Saturday, September 29, 2018

Flutter- Screen push and pop with Navigator.

Flutter SDK provides us lot of widgets to create a beautiful screen. Building a user interface with Flutter is pretty simple. To create a big application, we need to create a multi-screen application. We will be required to move around the application or send data back to the screens. 

navigator, push, pop We need to create a multi-screen application that shows all feature of the application in a specific manner. So, users can constantly be navigating between different screens. For example, from a list to a detail screen of product, from a shopping cart to a checkout screen, from a menu into a form, and many other cases.
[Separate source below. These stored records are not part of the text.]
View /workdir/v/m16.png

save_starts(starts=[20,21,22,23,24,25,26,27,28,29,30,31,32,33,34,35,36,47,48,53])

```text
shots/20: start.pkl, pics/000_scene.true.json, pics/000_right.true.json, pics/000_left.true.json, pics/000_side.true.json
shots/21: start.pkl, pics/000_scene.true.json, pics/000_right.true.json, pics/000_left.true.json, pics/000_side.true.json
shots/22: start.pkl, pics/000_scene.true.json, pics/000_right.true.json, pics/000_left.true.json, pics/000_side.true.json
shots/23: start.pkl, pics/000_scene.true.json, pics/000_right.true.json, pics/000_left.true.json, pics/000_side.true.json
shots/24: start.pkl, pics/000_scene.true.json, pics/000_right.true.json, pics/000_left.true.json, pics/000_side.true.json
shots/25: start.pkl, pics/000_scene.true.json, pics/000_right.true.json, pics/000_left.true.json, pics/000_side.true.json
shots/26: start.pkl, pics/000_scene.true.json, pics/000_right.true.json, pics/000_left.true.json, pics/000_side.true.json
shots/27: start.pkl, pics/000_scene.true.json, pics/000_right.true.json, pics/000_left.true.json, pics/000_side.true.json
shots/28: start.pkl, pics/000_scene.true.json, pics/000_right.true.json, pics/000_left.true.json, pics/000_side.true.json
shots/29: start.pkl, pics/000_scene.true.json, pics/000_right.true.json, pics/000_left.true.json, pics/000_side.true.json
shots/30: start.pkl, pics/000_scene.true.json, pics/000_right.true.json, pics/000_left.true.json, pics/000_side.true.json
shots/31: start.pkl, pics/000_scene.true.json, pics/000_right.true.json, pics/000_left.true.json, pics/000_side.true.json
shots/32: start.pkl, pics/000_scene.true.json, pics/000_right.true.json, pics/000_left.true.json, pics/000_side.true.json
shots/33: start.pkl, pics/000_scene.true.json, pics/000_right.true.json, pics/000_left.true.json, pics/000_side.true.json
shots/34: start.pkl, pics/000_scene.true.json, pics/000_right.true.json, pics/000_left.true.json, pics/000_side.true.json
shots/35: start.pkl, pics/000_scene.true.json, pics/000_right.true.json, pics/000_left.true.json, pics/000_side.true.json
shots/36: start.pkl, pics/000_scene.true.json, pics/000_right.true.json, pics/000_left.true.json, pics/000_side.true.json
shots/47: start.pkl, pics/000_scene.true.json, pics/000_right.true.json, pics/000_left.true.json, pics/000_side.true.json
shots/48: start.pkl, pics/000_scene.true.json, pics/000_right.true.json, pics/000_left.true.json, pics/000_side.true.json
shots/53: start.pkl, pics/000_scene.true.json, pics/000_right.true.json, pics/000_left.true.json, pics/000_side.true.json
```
Flutter provides us navigation and route to manage multi-screen apps. Navigator creates a stack of route object. A Route tells to navigation where to go from now. The stack of navigator keeps track of where all we went from the beginning and how can we come back to the initial state. Flutter uses both Stack and Route to show a new screen of the application. The route tells which page to load and stack makes sure that it’s loaded on top of existing one. To show and hide a screen, navigator provides us Navigator.push and Navigator.pop methods. By using this, a mobile app can reveal their full-content on another screen.


Before starting your multi-screen application. Let's try to understand navigation and route in detail.

The route is an abstraction for a screen of an app. It keeps tags of new screen entered in the stack. For example, '/home' tag will take you to HomeScreen or '/login' tag will take you to LoginScreen. '/' will be root tag of the app.

This is how you would declare your routes in your Flutter application.
Route declaration
new MaterialApp( home: new LandingScreen(), routes: <String, WidgetBuilder> { '/landingscreen': (BuildContext context) => new LandingScreen(), '/loginscreen': (BuildContext context) => new LoginScreen(), '/dashboardscreen': (BuildContext context) => new DashboardScreen() }, )

How can move to another screen?
Let's assume, you are on landing screen on the app and you want to move on the login screen. So, you can call the following method for add a new screen in the stack.
Open new screen
new RaisedButton( onPressed:(){ Navigator.of(context).pushNamed('/login'); },
With the help of pushNamed methods, we can navigate to any login screen.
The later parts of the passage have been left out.